Mutant fruit flies created by radiation, would take over Earth within months

In May 1950, Whisper magazine warned its readers of humanity's impending doom — not from communism or atomic bombs, but from giant mutant fruit flies created in a Nobel Prize winner's laboratory.

"One of the most terrifying sights under the sun is that of billions of ants, in a solid column over a mile wide and several miles long, marching through the jungle in a ravenous quest for food, eating everything in their path, from leaves and grubs to animals," George Dempster wrote. "Brazilian explorers who have witnessed this spine-chilling spectacle say it lives with them forever after — in nightmares. For those who do not move fast enough, death comes in frightful form. The ants can strip a fuil-grown horse to its bones in six minutes!."

This serves as the appetizer for Dempster's main course — the idea that cosmic rays or atomic testing could create supersized versions of these creatures.

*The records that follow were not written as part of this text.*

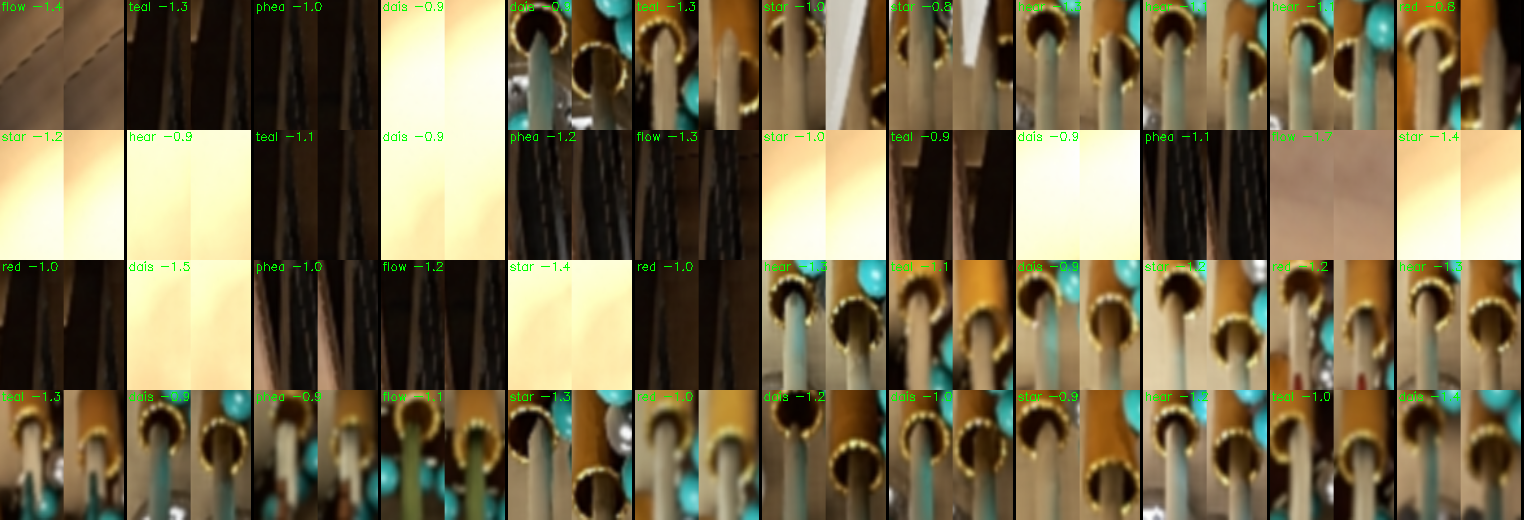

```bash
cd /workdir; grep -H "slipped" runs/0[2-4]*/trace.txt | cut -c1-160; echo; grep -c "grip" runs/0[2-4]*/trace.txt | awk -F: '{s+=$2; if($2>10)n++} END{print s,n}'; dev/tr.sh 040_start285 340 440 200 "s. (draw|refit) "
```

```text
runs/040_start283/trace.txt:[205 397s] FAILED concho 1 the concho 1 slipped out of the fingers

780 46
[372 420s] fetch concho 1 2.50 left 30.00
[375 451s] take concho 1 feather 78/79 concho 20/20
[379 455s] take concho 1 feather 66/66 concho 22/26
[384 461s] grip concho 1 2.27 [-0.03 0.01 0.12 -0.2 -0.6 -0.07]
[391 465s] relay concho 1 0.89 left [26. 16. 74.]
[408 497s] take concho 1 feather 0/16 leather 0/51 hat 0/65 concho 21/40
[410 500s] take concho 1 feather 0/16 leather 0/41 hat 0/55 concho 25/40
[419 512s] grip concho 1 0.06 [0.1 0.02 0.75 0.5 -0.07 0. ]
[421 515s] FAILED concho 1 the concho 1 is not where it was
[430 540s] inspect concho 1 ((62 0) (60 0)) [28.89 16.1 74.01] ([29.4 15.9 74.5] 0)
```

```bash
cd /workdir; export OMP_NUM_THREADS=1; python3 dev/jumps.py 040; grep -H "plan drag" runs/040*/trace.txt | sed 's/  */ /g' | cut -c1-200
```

"This tragic drama that takes place every so often deep in the jungle might be a small preview of how man, himself, will be wiped off the earth —in the not far future! For this to happen, it's merely necessary for giant insects, that produce offspring at a rapid rate, to suddenly appear. There are many insects of course that propagate rapidly. And a giant strain might appear among them at any moment."

Dempster calculates that a single mutant fruit fly could produce "more than 25,000,000,000 monsters inhabiting the world" within two months. His solution to this impending insect apocalypse? Well… there isn't one. "Man would have practically no defense against the tremendous hordes of voracious creatures that would swoop down on him, avidly seeking food, eating every bit of organic matter in their paths."

The article ends with the cheery prediction that these monsters "could easily become masters of the world within a few hours or days!"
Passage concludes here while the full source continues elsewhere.